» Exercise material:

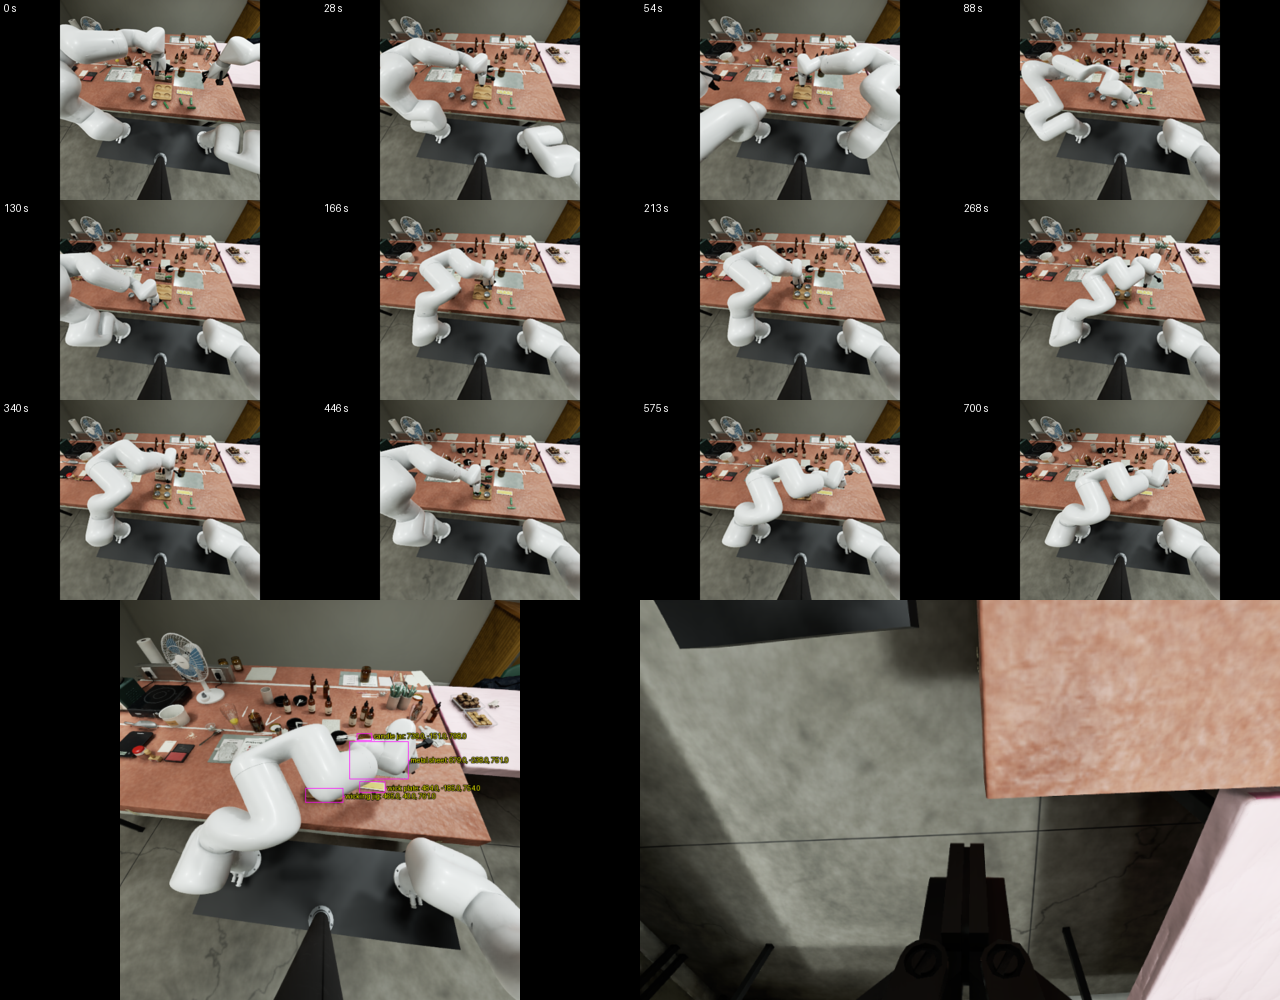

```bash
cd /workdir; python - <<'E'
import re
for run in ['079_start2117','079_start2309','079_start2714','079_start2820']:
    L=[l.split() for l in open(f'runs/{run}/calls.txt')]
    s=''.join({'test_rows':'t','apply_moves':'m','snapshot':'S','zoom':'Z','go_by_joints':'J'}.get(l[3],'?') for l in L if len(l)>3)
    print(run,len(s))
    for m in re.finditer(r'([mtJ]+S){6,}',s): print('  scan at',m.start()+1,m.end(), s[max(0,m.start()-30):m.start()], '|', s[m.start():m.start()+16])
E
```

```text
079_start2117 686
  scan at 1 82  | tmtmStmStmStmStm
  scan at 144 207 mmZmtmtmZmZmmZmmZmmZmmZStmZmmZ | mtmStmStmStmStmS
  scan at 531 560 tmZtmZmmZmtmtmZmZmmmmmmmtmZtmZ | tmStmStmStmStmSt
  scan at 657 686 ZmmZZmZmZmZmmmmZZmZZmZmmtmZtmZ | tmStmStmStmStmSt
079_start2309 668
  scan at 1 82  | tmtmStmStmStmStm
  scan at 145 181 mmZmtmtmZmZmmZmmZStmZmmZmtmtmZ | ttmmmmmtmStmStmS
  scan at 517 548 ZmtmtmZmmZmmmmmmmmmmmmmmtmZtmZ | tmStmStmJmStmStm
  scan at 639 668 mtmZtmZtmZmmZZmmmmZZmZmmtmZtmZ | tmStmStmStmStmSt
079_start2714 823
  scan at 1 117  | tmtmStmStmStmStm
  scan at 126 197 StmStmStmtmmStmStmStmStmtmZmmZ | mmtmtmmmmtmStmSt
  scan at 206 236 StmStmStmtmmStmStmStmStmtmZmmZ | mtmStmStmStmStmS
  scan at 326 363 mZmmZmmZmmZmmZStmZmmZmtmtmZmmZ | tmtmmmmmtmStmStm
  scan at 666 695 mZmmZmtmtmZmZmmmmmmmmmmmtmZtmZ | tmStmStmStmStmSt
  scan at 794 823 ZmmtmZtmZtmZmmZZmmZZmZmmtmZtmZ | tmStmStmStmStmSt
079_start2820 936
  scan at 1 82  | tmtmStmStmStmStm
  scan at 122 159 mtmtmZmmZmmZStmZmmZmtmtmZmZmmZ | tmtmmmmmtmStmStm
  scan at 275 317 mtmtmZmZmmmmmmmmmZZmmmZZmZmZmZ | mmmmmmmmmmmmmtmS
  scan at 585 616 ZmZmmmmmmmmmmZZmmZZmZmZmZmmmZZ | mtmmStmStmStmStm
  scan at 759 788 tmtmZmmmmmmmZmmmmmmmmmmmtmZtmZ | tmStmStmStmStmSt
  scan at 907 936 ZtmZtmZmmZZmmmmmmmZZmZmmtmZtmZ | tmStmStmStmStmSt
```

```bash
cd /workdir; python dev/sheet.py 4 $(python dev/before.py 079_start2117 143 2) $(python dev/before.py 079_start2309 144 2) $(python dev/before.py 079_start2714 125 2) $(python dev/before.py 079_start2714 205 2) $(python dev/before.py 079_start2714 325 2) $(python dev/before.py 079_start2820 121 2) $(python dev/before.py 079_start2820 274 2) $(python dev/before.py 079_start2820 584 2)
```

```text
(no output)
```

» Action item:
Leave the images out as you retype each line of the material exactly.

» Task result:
```bash
cd /workdir; python - <<'E'
import re
for run in ['079_start2117','079_start2309','079_start2714','079_start2820']:
    L=[l.split() for l in open(f'runs/{run}/calls.txt')]
    s=''.join({'test_rows':'t','apply_moves':'m','snapshot':'S','zoom':'Z','go_by_joints':'J'}.get(l[3],'?') for l in L if len(l)>3)
    print(run,len(s))
    for m in re.finditer(r'([mtJ]+S){6,}',s): print('  scan at',m.start()+1,m.end(), s[max(0,m.start()-30):m.start()], '|', s[m.start():m.start()+16])
E
```

```text
079_start2117 686
  scan at 1 82  | tmtmStmStmStmStm
  scan at 144 207 mmZmtmtmZmZmmZmmZmmZmmZStmZmmZ | mtmStmStmStmStmS
  scan at 531 560 tmZtmZmmZmtmtmZmZmmmmmmmtmZtmZ | tmStmStmStmStmSt
  scan at 657 686 ZmmZZmZmZmZmmmmZZmZZmZmmtmZtmZ | tmStmStmStmStmSt
079_start2309 668
  scan at 1 82  | tmtmStmStmStmStm
  scan at 145 181 mmZmtmtmZmZmmZmmZStmZmmZmtmtmZ | ttmmmmmtmStmStmS
  scan at 517 548 ZmtmtmZmmZmmmmmmmmmmmmmmtmZtmZ | tmStmStmJmStmStm
  scan at 639 668 mtmZtmZtmZmmZZmmmmZZmZmmtmZtmZ | tmStmStmStmStmSt
079_start2714 823
  scan at 1 117  | tmtmStmStmStmStm
  scan at 126 197 StmStmStmtmmStmStmStmStmtmZmmZ | mmtmtmmmmtmStmSt
  scan at 206 236 StmStmStmtmmStmStmStmStmtmZmmZ | mtmStmStmStmStmS
  scan at 326 363 mZmmZmmZmmZmmZStmZmmZmtmtmZmmZ | tmtmmmmmtmStmStm
  scan at 666 695 mZmmZmtmtmZmZmmmmmmmmmmmtmZtmZ | tmStmStmStmStmSt
  scan at 794 823 ZmmtmZtmZtmZmmZZmmZZmZmmtmZtmZ | tmStmStmStmStmSt
079_start2820 936
  scan at 1 82  | tmtmStmStmStmStm
  scan at 122 159 mtmtmZmmZmmZStmZmmZmtmtmZmZmmZ | tmtmmmmmtmStmStm
  scan at 275 317 mtmtmZmZmmmmmmmmmZZmmmZZmZmZmZ | mmmmmmmmmmmmmtmS
  scan at 585 616 ZmZmmmmmmmmmmZZmmZZmZmZmZmmmZZ | mtmmStmStmStmStm
  scan at 759 788 tmtmZmmmmmmmZmmmmmmmmmmmtmZtmZ | tmStmStmStmStmSt
  scan at 907 936 ZtmZtmZmmZZmmmmmmmZZmZmmtmZtmZ | tmStmStmStmStmSt
```

```bash
cd /workdir; python dev/sheet.py 4 $(python dev/before.py 079_start2117 143 2) $(python dev/before.py 079_start2309 144 2) $(python dev/before.py 079_start2714 125 2) $(python dev/before.py 079_start2714 205 2) $(python dev/before.py 079_start2714 325 2) $(python dev/before.py 079_start2820 121 2) $(python dev/before.py 079_start2820 274 2) $(python dev/before.py 079_start2820 584 2)
```

```text
(no output)
```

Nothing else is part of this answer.